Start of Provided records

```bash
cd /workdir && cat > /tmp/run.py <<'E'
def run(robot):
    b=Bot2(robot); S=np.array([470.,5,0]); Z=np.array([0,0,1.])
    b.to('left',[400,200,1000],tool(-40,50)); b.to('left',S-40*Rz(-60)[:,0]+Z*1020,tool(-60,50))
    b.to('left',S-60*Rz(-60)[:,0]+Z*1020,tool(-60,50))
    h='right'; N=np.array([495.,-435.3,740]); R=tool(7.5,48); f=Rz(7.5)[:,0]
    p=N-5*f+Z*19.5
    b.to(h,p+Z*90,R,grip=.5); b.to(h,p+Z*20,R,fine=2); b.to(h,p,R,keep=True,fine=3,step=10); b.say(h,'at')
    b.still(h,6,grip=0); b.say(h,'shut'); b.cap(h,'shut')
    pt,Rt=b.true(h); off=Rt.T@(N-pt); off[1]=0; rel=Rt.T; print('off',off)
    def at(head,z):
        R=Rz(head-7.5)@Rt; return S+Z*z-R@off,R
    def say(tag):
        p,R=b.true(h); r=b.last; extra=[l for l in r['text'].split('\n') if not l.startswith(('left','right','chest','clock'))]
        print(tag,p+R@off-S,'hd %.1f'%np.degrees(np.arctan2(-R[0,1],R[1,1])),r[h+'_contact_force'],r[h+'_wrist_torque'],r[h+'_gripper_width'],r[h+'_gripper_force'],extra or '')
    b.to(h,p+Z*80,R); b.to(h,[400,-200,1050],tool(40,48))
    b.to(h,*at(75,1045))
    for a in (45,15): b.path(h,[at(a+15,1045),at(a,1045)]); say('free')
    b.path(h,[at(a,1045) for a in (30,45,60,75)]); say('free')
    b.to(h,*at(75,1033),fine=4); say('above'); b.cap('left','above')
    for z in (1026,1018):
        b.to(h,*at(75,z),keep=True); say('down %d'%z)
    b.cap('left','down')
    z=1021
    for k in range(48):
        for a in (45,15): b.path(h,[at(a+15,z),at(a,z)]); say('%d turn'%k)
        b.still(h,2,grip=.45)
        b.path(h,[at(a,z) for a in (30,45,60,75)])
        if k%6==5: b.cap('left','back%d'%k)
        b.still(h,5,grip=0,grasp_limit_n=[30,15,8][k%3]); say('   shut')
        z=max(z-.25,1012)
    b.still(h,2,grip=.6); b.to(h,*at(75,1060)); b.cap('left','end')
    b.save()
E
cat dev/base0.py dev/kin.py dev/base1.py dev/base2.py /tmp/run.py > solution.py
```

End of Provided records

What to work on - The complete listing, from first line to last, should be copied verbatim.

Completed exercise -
```bash
cd /workdir && cat > /tmp/run.py <<'E'
def run(robot):
    b=Bot2(robot); S=np.array([470.,5,0]); Z=np.array([0,0,1.])
    b.to('left',[400,200,1000],tool(-40,50)); b.to('left',S-40*Rz(-60)[:,0]+Z*1020,tool(-60,50))
    b.to('left',S-60*Rz(-60)[:,0]+Z*1020,tool(-60,50))
    h='right'; N=np.array([495.,-435.3,740]); R=tool(7.5,48); f=Rz(7.5)[:,0]
    p=N-5*f+Z*19.5
    b.to(h,p+Z*90,R,grip=.5); b.to(h,p+Z*20,R,fine=2); b.to(h,p,R,keep=True,fine=3,step=10); b.say(h,'at')
    b.still(h,6,grip=0); b.say(h,'shut'); b.cap(h,'shut')
    pt,Rt=b.true(h); off=Rt.T@(N-pt); off[1]=0; rel=Rt.T; print('off',off)
    def at(head,z):
        R=Rz(head-7.5)@Rt; return S+Z*z-R@off,R
    def say(tag):
        p,R=b.true(h); r=b.last; extra=[l for l in r['text'].split('\n') if not l.startswith(('left','right','chest','clock'))]
        print(tag,p+R@off-S,'hd %.1f'%np.degrees(np.arctan2(-R[0,1],R[1,1])),r[h+'_contact_force'],r[h+'_wrist_torque'],r[h+'_gripper_width'],r[h+'_gripper_force'],extra or '')
    b.to(h,p+Z*80,R); b.to(h,[400,-200,1050],tool(40,48))
    b.to(h,*at(75,1045))
    for a in (45,15): b.path(h,[at(a+15,1045),at(a,1045)]); say('free')
    b.path(h,[at(a,1045) for a in (30,45,60,75)]); say('free')
    b.to(h,*at(75,1033),fine=4); say('above'); b.cap('left','above')
    for z in (1026,1018):
        b.to(h,*at(75,z),keep=True); say('down %d'%z)
    b.cap('left','down')
    z=1021
    for k in range(48):
        for a in (45,15): b.path(h,[at(a+15,z),at(a,z)]); say('%d turn'%k)
        b.still(h,2,grip=.45)
        b.path(h,[at(a,z) for a in (30,45,60,75)])
        if k%6==5: b.cap('left','back%d'%k)
        b.still(h,5,grip=0,grasp_limit_n=[30,15,8][k%3]); say('   shut')
        z=max(z-.25,1012)
    b.still(h,2,grip=.6); b.to(h,*at(75,1060)); b.cap('left','end')
    b.save()
E
cat dev/base0.py dev/kin.py dev/base1.py dev/base2.py /tmp/run.py > solution.py
```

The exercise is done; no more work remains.